La ville toujours malade de ses « quartiers » ?
Ces zones, concentrés des maux de notre société, souffrent également de la crise du logement. Le vaste programme de rénovation urbaine lancé par l’ANRU qui vise d’ici 2013 à la démolition et la reconstruction de 250 000 logements et à la réhabilitation de 400 000 autres rencontre elle aussi des critiques : lenteurs des programmes liées à une maîtrise d’ouvrage parfois débordée par la lourdeur ou la complexité des dossiers, renchérissement des travaux lié à la hausse des prix de la construction, retard de paiement de l’agence jugée trop « tatillonne » par Yazid Sabeg, président du comité d'évaluation et de suivi de l'ANRU, etc.
A cela s’ajoute les critiques liées à la pratique de la démolition que certains architectes (comme Philippe Vassal et Anne Lacaton) dénoncent en tant que telle. Ce sentiment d’un nécessaire équilibrage entre la reconstruction et la rénovation ainsi que la préférence donnée à la réhabilitation est largement partagée par les architectes, qui témoignent tous de la noblesse de l’acte de réhabilitation. Celui-ci est, et doit être, un exercice de conception à part entière. Des réussites exemplaires ne manquent pas et devraient être plus valorisés et faire l’objet d’une communication plus large.

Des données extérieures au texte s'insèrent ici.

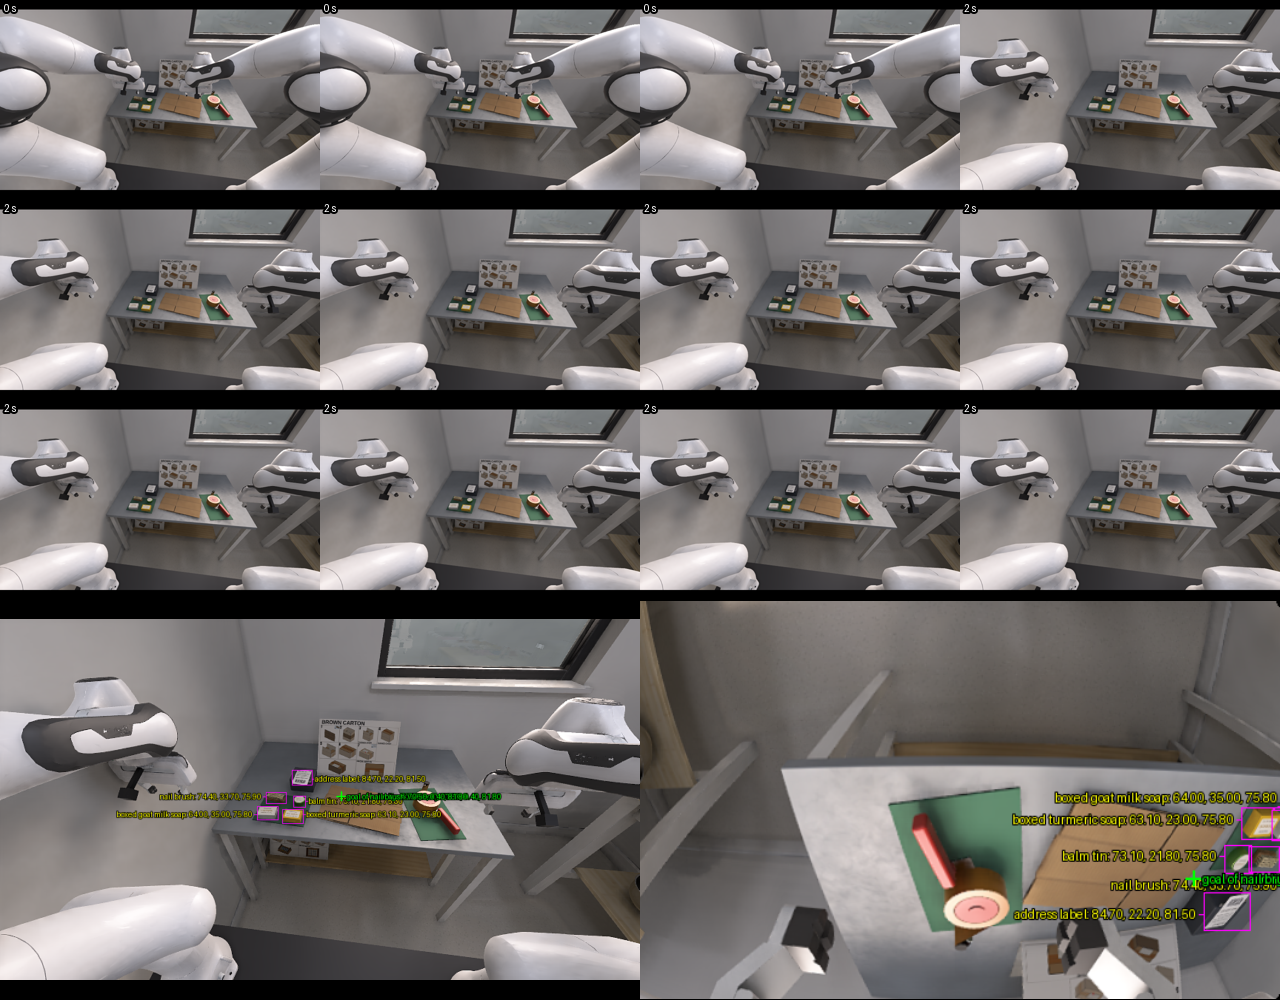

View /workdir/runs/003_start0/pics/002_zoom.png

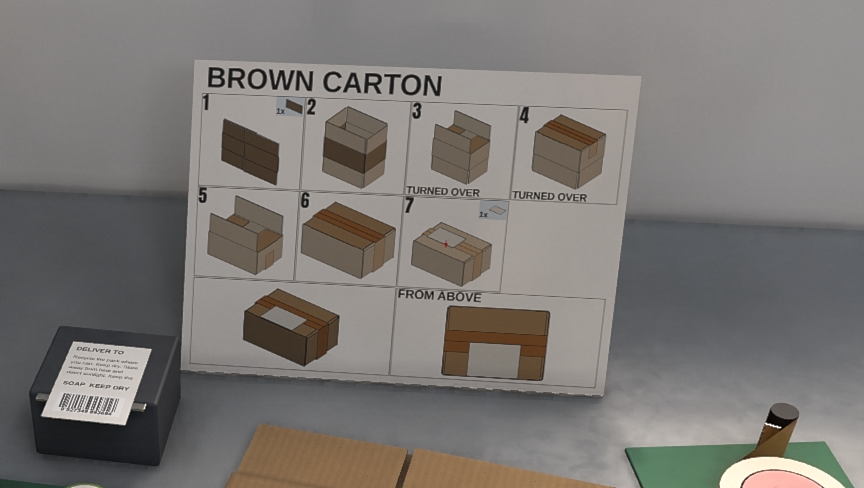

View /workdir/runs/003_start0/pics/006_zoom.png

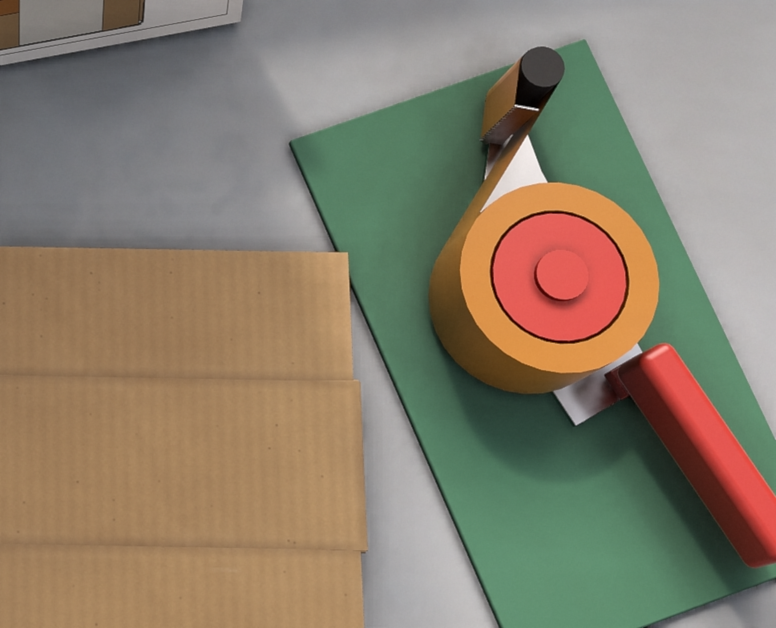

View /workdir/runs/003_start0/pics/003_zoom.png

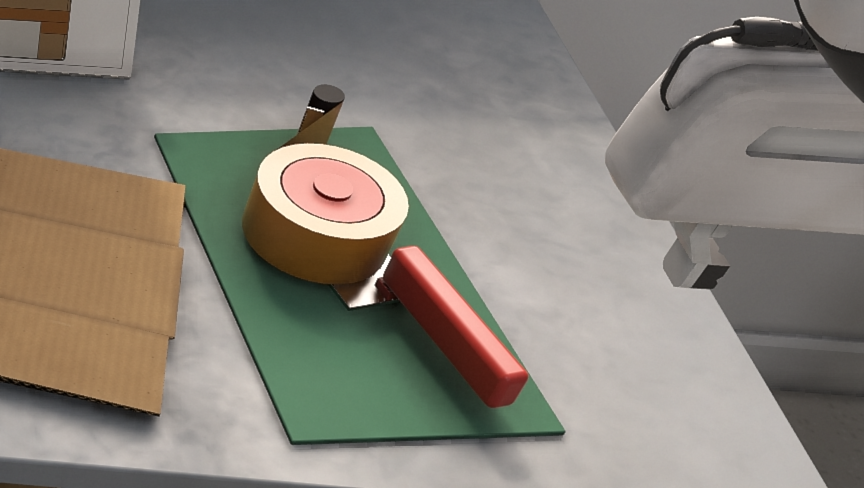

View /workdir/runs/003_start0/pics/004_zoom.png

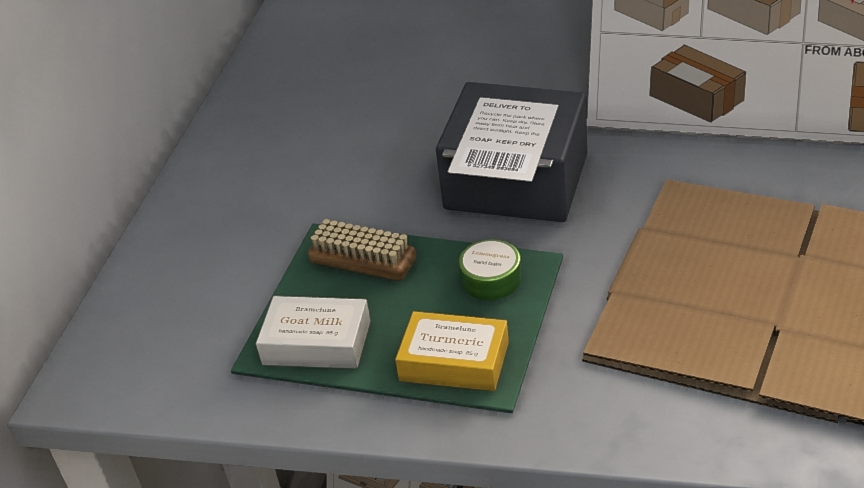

Le relogement des habitants occasionnés par les démolitions ne se fait par ailleurs pas toujours selon la règle simple réaffirmée dans nos propositions au Grenelle de l’environnement : créer plus de logements que l’on en détruit, et s’assurer préalablement des conditions du relogement.
Un plan banlieue, promis par Nicolas Sarkozy, est actuellement à l’étude par le ministère du logement. Christine Boutin a promis une politique basée plus sur les besoins des personnes et moins sur la transformation physique des quartiers. Ce peut être une bonne manière de privilégier le « soft » sur le « hard » et la rénovation intelligente sur la démolition spectaculaire. Mais cela ne peut se faire qu’en respectant des objectifs fondamentaux : désenclaver les quartiers en permettant la mobilité, implanter les équipement nécessaires, maîtriser les prix des loyers (comme le rappelle récemment l’association Ville et Banlieue), valoriser le bâti et les espaces publics pour une meilleure qualité de vie.
La France ne peut plus se permettre de désespérer ses quartiers et doit réapprendre à aimer et faire aimer ses villes.
Nous, archis, sommes payés pour construire
Je partage l'avis de l'auteur de cet article ainsi que celui des architectes qui soutiennent que la démolition des immeubles est une erreur.
Aujourd'hui nous savons rénover, modifier, transformer : cela se fait dans les bâtiments du XVeme siècle. Pourquoi pas dans les barres hlm qui souvent ne sont pas si horribles que ce que l'on veut nous faire croire. En effet, souvent elles ont été construites dans un souci d'économie de la construction et souvent les plans de cellules sont améliorables.
Améliorer l'isolation de tels bâtiments est possible. Leur donner une allure élégante aussi grâce aux matériaux de façade que nous trouvons aujourd'hui.
Le truc c'est qu'on a l'impression qu'il est plus facile de débloquer un gros budget pour faire péter une barre que pour rénover. De plus, rénover ne veut pas dire barbouiller : cela commence par repenser le bâtiment à partir du commencement avec l'analyse de ses contraintes actuelles. Il y a un budget à prévoir pour le PROJET.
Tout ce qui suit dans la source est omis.